Ангелы меценатства давно уже отлетели от мамонтовского дворца, в нем воцарился с претензией на вечное проживание смутно ухмыляющийся демон дружбы. Из-под дверей в деловом коридорчике трещали пишмашинки, бубнили телефонные голоса.
Паспортистка выездного отдела Людмила Терентьевна сидела спиной к двери, ну, и, как обычно, проворачивала что-то свое важное по телефону.
– …погоди, Валентина, ты же вчера говорила о сиреневой, а сегодня, родная моя, бэж… ну… ну… а ты сама-то как считаешь?… голубая?… Фээргэ?… А Югославия?… Япония, родная моя?… Нормальночка… а насчет бэж?
За прошедший год задница Людмилы Терентьевны еще больше округлилась. В углу комнатенки у батареи сушились черные, так называемые «чулковые» сапоги, при надевании обращавшие ножки Людмилы в подобие рояльных. В настоящий момент дама пребывала в пушистых ванных шлепанцах, тоже «не наших». Даже в этом учреждении, где мухи дохли на лету, Людмила Терентьевна была известна своей ленью и неповоротливостью.
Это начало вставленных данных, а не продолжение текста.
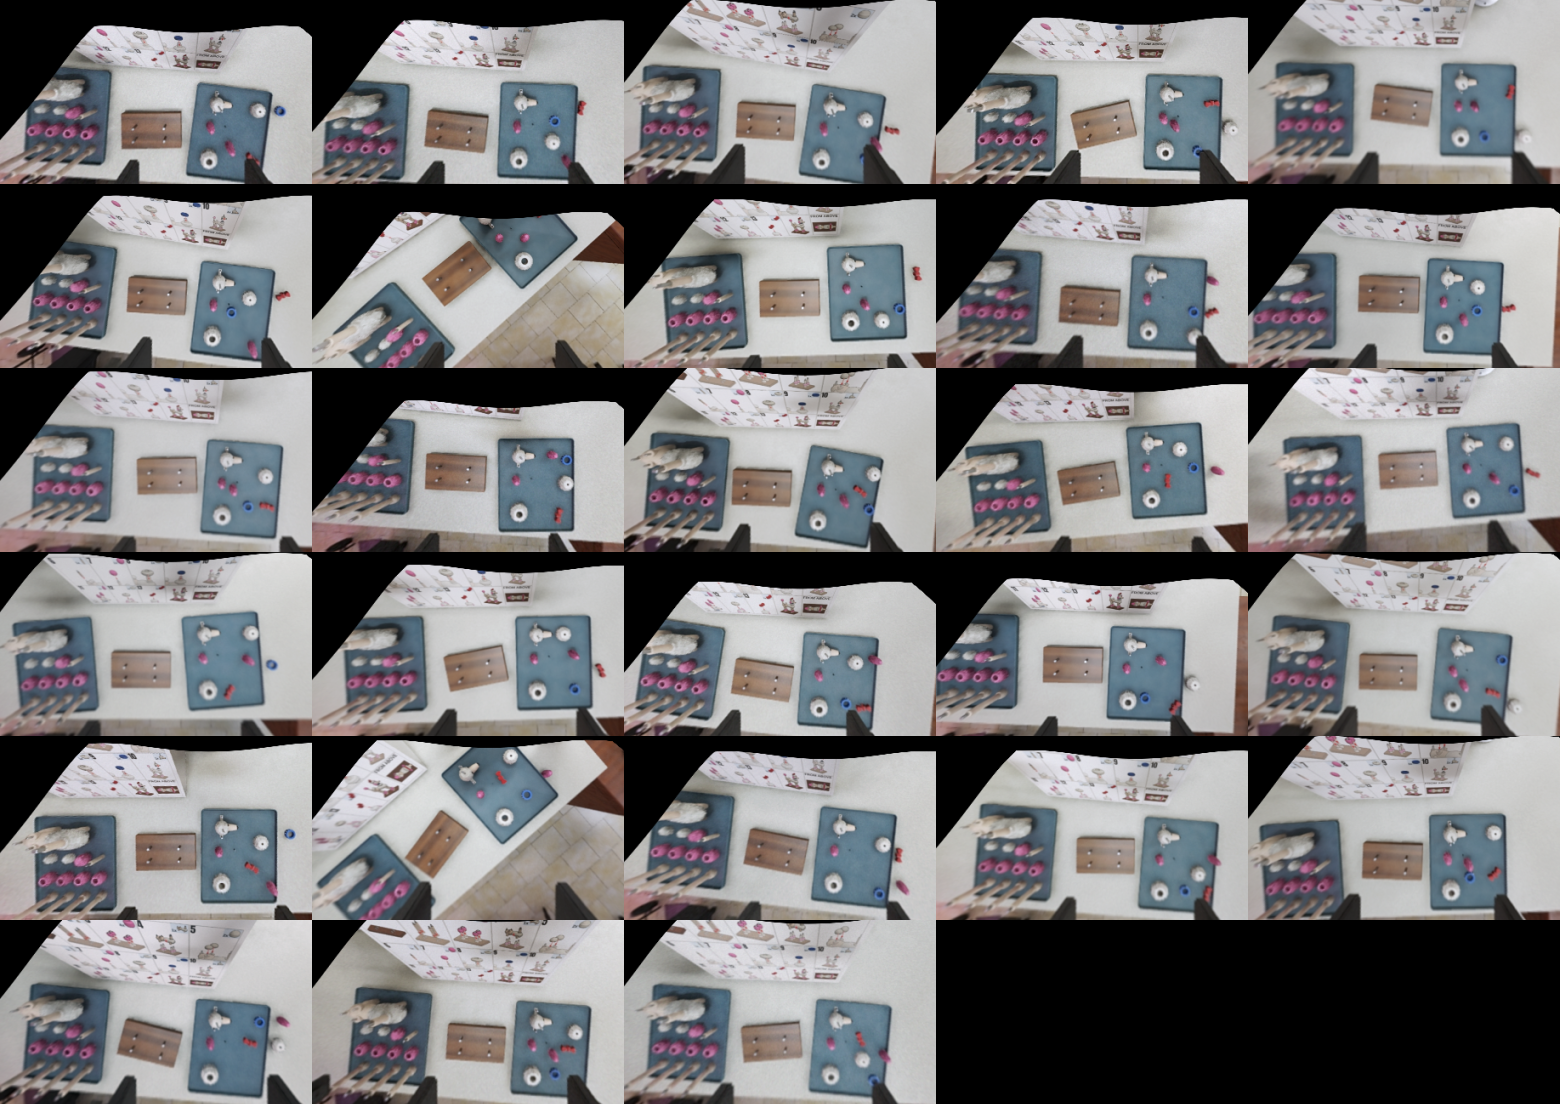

В прошлом Огородников не раз ускорял ее движения, а следовательно, и получение загранпаспорта при помощи то загранкосметики, то загрансумочки, однажды даже загрантуфли принес, не подошедшие четвертой жене М. Васильевой. Этим «сувенирчикам» Людмила Терентьевна радовалась, как дитя, и действительно начинала подавать своей застоявшейся в московской торговой белиберде «попе» ускоряющие команды.